Power PCB Component Layout
In the power supply PCB design process, from the electromagnetic compatibility (EMC) point of view, you need to focus on the following three main factors:
1、Input/output parameters: input voltage, current, frequency and other parameters will affect the selection and layout of components.
2、Device density: high-density device layout requires reasonable planning of component spacing and alignment to avoid electromagnetic interference.
3、Power consumption: The layout of high power consumption components needs to consider heat dissipation to avoid local overheating.

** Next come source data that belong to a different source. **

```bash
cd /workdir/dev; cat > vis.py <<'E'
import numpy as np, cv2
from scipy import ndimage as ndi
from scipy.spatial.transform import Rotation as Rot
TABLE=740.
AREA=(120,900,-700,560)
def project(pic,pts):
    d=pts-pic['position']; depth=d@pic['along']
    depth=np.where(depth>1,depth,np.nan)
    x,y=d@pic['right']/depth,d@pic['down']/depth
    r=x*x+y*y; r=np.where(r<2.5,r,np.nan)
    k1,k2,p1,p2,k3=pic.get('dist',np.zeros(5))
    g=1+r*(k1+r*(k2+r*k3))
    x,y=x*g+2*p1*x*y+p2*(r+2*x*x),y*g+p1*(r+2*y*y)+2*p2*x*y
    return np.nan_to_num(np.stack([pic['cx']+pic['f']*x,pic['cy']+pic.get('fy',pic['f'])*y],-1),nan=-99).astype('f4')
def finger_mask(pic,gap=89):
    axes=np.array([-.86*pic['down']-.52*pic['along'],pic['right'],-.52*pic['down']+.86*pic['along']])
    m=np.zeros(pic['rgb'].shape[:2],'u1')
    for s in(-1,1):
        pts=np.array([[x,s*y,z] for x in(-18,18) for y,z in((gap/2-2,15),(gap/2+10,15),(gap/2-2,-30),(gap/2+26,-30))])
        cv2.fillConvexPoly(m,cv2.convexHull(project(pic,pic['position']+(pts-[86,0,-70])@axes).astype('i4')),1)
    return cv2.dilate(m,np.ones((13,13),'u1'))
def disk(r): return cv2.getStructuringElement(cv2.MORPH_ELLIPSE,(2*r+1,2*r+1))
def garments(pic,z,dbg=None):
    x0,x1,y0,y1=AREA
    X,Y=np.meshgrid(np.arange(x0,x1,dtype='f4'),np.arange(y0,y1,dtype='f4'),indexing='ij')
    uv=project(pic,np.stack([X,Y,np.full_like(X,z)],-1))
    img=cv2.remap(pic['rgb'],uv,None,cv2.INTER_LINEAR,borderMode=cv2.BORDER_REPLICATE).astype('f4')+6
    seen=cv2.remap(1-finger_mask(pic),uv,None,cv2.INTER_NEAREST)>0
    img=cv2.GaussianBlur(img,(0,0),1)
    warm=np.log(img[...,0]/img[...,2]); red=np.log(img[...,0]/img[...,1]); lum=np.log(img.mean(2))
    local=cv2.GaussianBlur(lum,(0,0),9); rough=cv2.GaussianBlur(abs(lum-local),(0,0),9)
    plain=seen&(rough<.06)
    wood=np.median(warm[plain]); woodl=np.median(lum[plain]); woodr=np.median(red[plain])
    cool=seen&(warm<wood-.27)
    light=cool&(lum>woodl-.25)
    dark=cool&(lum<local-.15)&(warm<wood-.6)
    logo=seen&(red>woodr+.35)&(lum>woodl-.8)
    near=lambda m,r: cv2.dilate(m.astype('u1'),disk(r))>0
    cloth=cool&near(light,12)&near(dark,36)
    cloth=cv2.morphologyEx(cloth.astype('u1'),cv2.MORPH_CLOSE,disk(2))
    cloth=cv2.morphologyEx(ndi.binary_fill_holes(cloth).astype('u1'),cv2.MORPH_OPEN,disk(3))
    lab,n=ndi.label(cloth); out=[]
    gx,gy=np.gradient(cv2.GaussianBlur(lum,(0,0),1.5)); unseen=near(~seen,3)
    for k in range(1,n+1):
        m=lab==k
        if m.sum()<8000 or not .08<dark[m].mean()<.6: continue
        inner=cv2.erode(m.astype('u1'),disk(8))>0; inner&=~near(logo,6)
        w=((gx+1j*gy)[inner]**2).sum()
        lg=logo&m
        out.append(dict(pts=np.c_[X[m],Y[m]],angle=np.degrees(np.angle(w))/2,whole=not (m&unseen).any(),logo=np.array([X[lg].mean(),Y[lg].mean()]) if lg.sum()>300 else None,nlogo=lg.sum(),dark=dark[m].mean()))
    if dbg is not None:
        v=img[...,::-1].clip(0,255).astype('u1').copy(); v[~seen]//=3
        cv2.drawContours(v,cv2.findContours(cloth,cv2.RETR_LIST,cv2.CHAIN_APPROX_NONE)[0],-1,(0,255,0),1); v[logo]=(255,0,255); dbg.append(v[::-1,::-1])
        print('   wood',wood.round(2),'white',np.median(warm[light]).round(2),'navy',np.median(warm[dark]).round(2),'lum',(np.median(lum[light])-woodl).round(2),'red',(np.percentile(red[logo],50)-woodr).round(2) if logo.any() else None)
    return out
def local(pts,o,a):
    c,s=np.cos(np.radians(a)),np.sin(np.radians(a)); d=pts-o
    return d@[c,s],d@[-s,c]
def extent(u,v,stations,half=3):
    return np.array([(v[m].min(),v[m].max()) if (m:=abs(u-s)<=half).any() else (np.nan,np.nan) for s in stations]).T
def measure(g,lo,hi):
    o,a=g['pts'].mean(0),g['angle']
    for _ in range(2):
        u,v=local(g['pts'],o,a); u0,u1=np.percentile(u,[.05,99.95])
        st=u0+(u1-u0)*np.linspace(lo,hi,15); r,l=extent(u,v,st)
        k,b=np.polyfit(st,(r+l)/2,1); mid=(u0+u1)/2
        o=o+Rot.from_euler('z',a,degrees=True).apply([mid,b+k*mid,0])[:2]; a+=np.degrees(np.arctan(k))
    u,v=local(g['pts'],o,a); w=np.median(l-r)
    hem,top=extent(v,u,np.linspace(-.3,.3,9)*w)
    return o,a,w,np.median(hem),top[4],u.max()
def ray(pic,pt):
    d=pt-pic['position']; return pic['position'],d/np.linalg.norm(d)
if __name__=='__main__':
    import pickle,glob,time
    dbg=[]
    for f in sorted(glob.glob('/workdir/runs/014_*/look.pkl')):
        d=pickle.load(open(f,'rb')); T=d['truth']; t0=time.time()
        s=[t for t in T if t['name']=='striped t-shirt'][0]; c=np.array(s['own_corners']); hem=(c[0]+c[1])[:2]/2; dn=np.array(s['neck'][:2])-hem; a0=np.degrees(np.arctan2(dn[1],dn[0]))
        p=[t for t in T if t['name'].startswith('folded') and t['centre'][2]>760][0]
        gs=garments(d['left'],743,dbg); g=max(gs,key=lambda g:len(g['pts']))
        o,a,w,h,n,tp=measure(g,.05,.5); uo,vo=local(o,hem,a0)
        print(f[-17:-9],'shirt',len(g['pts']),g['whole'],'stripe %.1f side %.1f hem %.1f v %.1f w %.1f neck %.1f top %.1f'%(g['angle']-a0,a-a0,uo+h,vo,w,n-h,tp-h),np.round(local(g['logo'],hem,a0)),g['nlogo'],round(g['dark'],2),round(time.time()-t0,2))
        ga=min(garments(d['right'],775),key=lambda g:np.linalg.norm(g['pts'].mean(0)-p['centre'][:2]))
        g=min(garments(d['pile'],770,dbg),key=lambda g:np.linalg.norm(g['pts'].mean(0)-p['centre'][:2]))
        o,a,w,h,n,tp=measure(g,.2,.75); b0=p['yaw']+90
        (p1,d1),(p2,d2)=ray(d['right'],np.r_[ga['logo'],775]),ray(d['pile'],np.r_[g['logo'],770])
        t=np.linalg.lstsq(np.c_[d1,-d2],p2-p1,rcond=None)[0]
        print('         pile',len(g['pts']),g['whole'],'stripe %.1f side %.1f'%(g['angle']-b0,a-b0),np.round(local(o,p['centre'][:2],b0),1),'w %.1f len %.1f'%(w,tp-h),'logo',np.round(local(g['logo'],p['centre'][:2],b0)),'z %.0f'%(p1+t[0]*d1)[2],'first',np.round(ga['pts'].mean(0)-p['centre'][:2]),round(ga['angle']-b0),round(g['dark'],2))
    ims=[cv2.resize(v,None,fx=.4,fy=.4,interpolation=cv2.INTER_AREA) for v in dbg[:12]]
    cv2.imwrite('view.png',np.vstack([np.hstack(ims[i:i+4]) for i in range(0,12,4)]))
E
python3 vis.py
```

A practical rule is that the area occupied by surface mount components should be no more than 20% of the substrate, and the power dissipation per square inch should be no more than 2W.
In terms of component layout, the following principles should be followed:
1、Functional partitioning: Place digital circuits, analogue circuits and power supply circuits separately to reduce mutual interference.
2、Frequency isolation: Separate high-frequency circuits from low-frequency circuits to avoid interference of high-frequency signals with low-frequency circuits.
3、Sensitive component protection: Keep noise-prone components, small-current circuits, and high-current circuits away from logic circuits to protect sensitive components.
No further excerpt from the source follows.